Australian chess grandmaster (born 1992)

Max Illingworth (born 5 November 1992) is an Australian former chess player, and current chess trainer and writer. In 2022 he started playing poker professionally. He was awarded the title Grandmaster by FIDE in 2016, becoming the fifth Australian to achieve this. Illingworth won the Steiner Medal (for the Australian Player of the Year) in 2011, 2012 and 2015. His current FIDE rating is 2493. He retired from competitive chess in March 2019, to concentrate on coaching and writing.

== Chess career ==
Illingworth started playing competitive chess at the age of nine. He played for team Australia in the 2007 World Youth U16 Olympiad. In the same year he competed for the first time in the Oceania zonal championship, which was held in Nadi, Fiji. His result in this tournament gained him a direct award of the title Candidate Master by FIDE.

Illingworth scored 6/9 points to finish in a tie for third at the 2009 Commonwealth Chess Championship in Singapore. The next year, he was awarded the title of FIDE Master.

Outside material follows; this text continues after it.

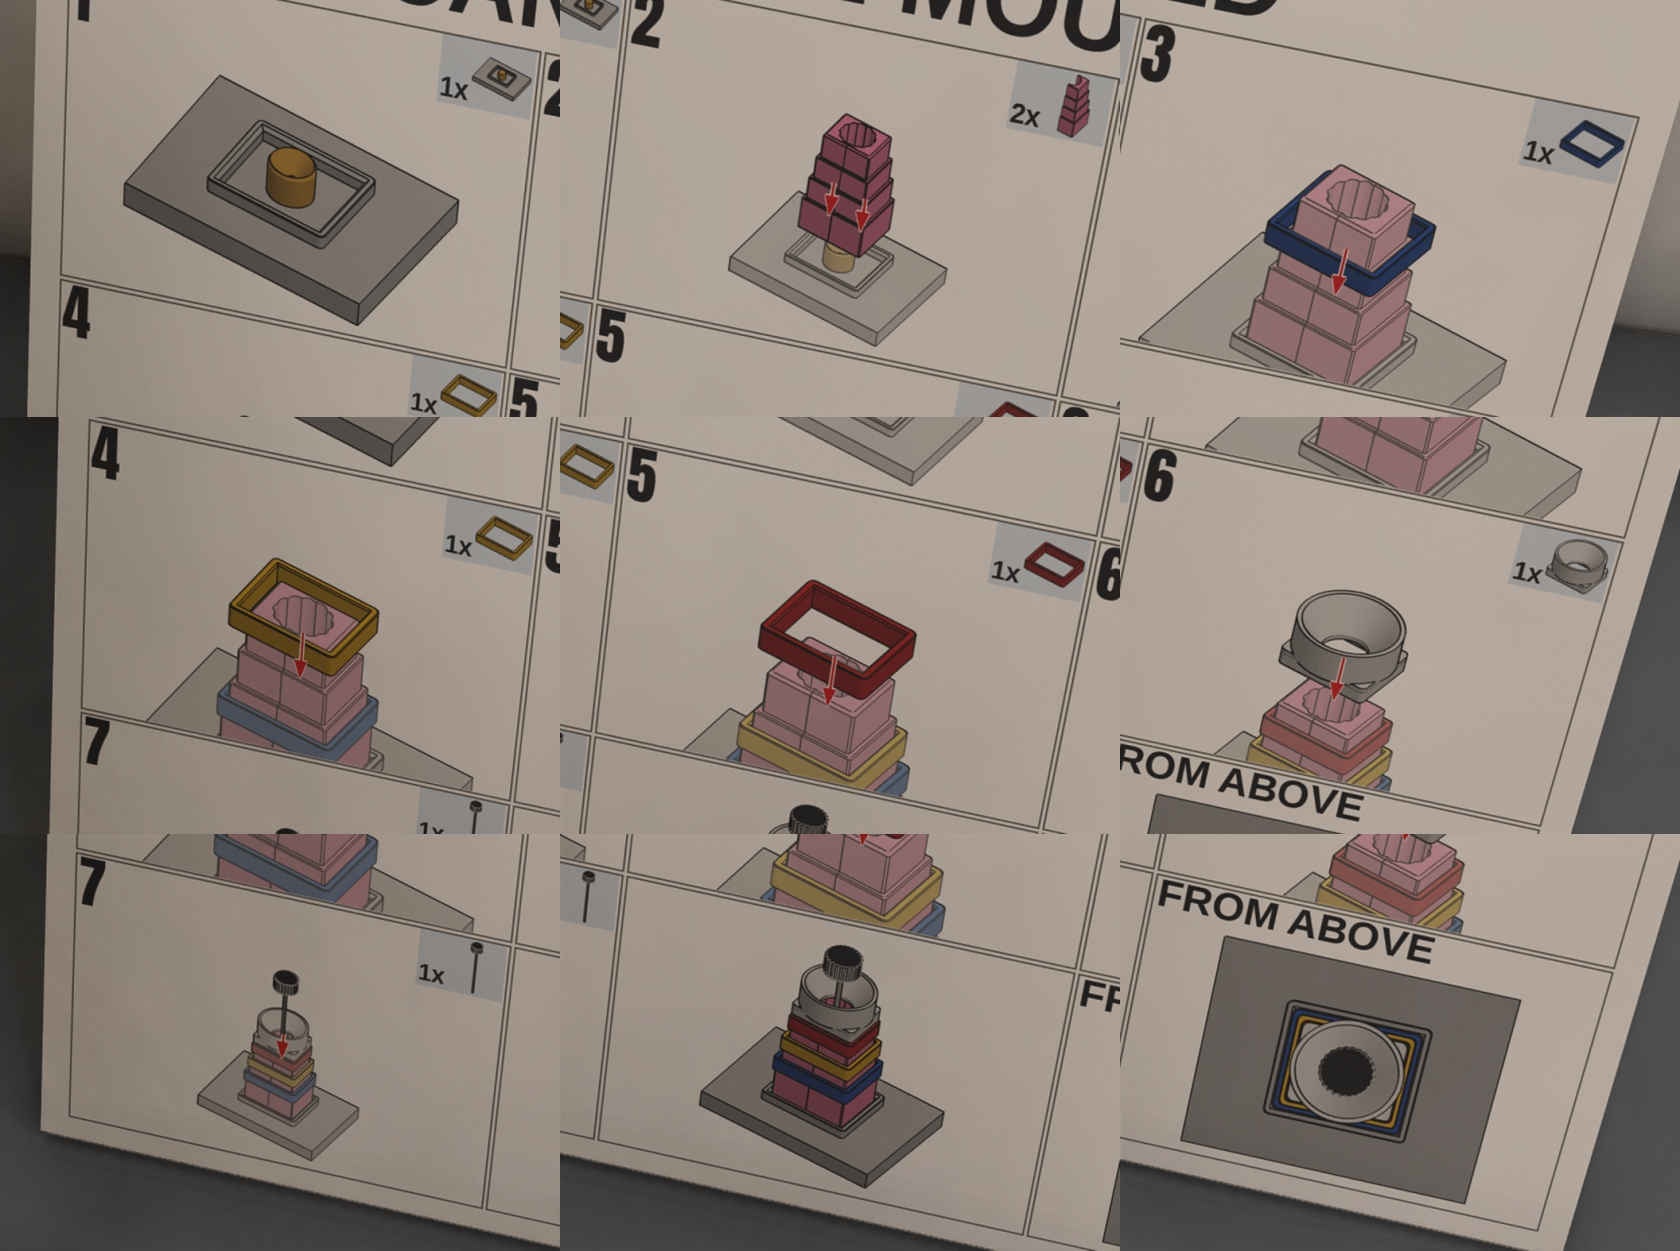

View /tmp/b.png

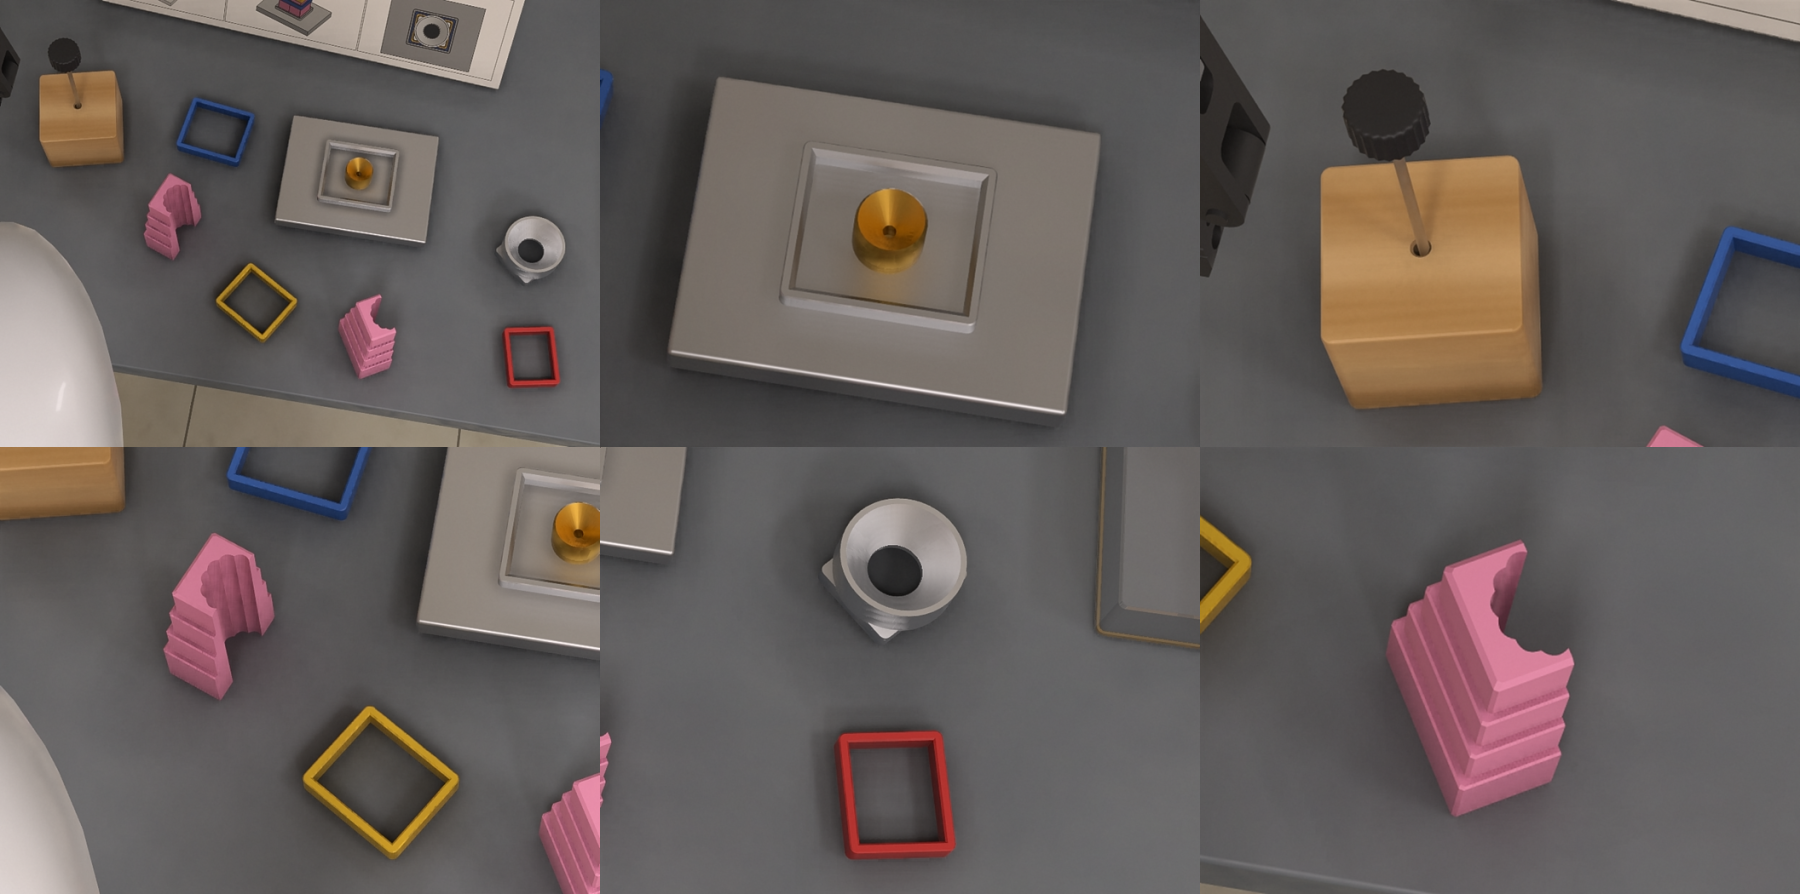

Illingworth won the First Saturday GM tournament of September 2011 on tiebreak from Levente Vajda scoring 7/9. Thanks to this result he achieved his first norm for the title of Grandmaster. He scored 7/10 for Australia at the 2012 Chess Olympiad in Istanbul. These results earned him the title of International Master, which FIDE awarded him in the congress held during the Olympiad, and established him as one of Australia's strongest chess players.

Illingworth won the MCC Cup Weekender 2012 with a score of 8½/9 points. He has also won the New South Wales State Championship for three consecutive years (2011–13) and tied for first place in the 2011 and 2013 NSW Open. In 2013, Illingworth tied for second place in the Australian Open with a score of 8½/11 points and in the 10th IGB Dato' Arthur Tan Malaysian Open with a score of 7/9.

Illingworth won the 2014 Australian Chess Championship in Springvale, Victoria with a score of 8/11. He scored 6½/9 for Australia at the 2014 Chess Olympiad in Tromsø. The next month, he achieved his second grandmaster norm at the First Saturday GM tournament of September 2014, where he took first place. Strong domestic results include winning the 2014 MCC Hjorth Open with a score of 9/9 and shared second place with Murtas Kazhgaleyev in the 2015 Australian Open. Illingworth won the 2015 Oceania zonal championship after a playoff match against Brodie McClymont. As a result, he qualified to play in the FIDE World Cup. In January 2017 Illingworth won the Australian Open Championship in Brisbane. He won the Oceania zonal again in 2019, held in Guam.

Illingworth is a contributor to the Australian chess magazine 50 Moves and the New In Chess Yearbook. He also writes surveys for the ChessBase Magazine as well as opening articles for ChessPublishing. Illingworth is a professional chess coach and has worked with several of Australia's most promising junior players. He was awarded the title of FIDE Trainer in 2014.

Illingworth retired from competitive chess in March 2019, to concentrate on coaching and writing.